Legal Provision for Crisis Preparedness: Foresight not Hindsight

21 April 2020

Dr Patricia Lewis

Research Director, Conflict, Science & Transformation; Director, International Security Programme
COVID-19 is proving to be a grave threat to humanity. But this is not a one-off, there will be future crises, and we can be better prepared to mitigate them.

2020-04-21-Nurse-COVID-Test

Examining a patient while testing for COVID-19 at the Velocity Urgent Care in Woodbridge, Virginia. Photo by Chip Somodevilla/Getty Images.

A controversial debate during COVID-19 is the state of readiness within governments and health systems for a pandemic, with lines of the debate drawn on the issues of testing provision, personal protective equipment (PPE), and the speed of decision-making.

President Macron in a speech to the nation admitted French medical workers did not have enough PPE and that mistakes had been made: ‘Were we prepared for this crisis? We have to say that no, we weren’t, but we have to admit our errors … and we will learn from this’.

In reality few governments were fully prepared. In years to come, all will ask: ‘how could we have been better prepared, what did we do wrong, and what can we learn?’. But after every crisis, governments ask these same questions.

Most countries have put in place national risk assessments and established processes and systems to monitor and stress-test crisis-preparedness. So why have some countries been seemingly better prepared?

Comparing different approaches

Some have had more time and been able to watch the spread of the disease and learn from those countries that had it first.
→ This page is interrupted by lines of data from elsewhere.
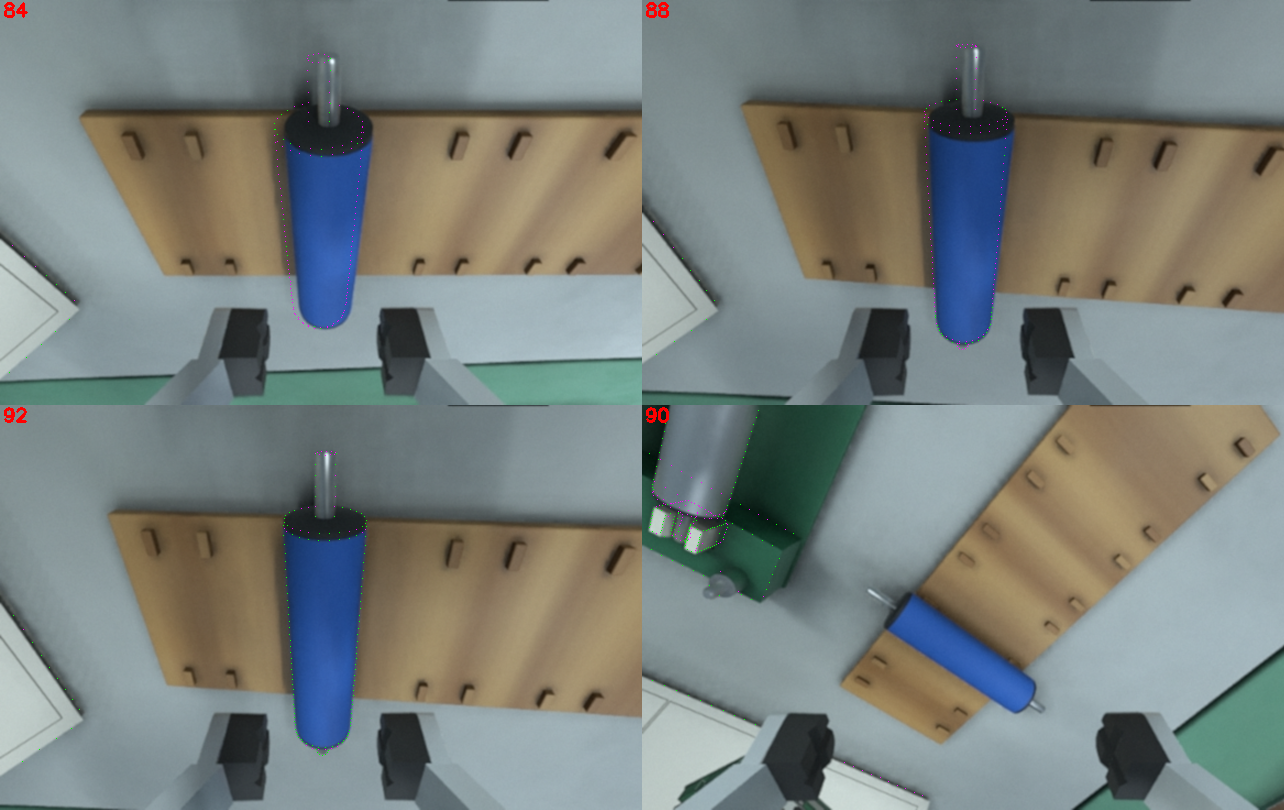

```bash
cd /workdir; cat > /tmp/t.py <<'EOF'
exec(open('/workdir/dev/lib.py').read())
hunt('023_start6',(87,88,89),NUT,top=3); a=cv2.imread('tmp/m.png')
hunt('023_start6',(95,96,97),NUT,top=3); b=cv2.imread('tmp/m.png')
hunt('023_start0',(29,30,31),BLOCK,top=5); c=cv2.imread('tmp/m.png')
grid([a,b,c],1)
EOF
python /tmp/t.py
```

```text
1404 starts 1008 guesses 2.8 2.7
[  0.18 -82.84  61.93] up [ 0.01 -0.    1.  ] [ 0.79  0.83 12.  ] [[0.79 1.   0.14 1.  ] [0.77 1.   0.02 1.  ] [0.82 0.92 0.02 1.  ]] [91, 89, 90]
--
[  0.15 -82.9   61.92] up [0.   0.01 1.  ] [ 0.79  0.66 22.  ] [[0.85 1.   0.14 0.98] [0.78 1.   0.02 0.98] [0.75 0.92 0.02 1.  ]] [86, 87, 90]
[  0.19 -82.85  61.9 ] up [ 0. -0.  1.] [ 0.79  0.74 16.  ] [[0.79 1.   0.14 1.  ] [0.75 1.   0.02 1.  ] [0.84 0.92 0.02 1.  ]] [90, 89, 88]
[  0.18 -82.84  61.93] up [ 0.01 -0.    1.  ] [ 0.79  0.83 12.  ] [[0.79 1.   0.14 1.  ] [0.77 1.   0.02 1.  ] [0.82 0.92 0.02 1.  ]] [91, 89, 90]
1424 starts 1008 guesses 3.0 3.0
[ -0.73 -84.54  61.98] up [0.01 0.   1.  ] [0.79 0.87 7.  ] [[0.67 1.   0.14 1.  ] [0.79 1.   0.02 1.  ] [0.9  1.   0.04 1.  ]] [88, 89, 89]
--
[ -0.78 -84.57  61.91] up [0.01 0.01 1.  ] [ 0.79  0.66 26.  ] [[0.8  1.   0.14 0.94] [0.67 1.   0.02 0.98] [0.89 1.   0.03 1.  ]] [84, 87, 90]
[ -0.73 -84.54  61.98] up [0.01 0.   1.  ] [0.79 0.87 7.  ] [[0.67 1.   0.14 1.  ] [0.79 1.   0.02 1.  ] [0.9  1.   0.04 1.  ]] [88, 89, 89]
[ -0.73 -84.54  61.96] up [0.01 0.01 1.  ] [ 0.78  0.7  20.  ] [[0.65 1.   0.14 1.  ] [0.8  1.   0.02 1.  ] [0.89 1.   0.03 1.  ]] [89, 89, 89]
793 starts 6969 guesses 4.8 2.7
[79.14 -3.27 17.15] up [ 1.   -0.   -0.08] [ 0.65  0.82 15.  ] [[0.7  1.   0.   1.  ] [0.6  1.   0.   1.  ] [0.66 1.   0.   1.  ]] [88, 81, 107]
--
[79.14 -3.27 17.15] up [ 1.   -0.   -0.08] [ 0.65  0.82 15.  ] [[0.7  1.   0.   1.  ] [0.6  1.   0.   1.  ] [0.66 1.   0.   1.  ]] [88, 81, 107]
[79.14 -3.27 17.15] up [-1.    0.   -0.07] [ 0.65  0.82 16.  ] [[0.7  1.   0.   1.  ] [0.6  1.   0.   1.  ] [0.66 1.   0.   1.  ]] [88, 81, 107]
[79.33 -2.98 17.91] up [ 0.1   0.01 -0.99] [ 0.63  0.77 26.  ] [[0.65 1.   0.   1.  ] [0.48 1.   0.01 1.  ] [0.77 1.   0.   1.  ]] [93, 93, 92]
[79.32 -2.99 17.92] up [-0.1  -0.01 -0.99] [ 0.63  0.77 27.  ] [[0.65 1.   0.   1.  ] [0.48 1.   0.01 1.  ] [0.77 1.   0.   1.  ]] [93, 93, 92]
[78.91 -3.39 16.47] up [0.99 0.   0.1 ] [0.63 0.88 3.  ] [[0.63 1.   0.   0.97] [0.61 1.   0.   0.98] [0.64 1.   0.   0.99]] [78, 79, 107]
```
Others have taken their own routes, and there will be much to learn from comparing these different approaches in the longer run.

Governments in Asia have been strongly influenced by the experience of the SARS epidemic in 2002-3 and - South Korea in particular - the MERS-CoV outbreak in 2015 which was the largest outside the Middle East. Several carried out preparatory work in terms of risk assessment, preparedness measures and resilience planning for a wide range of threats.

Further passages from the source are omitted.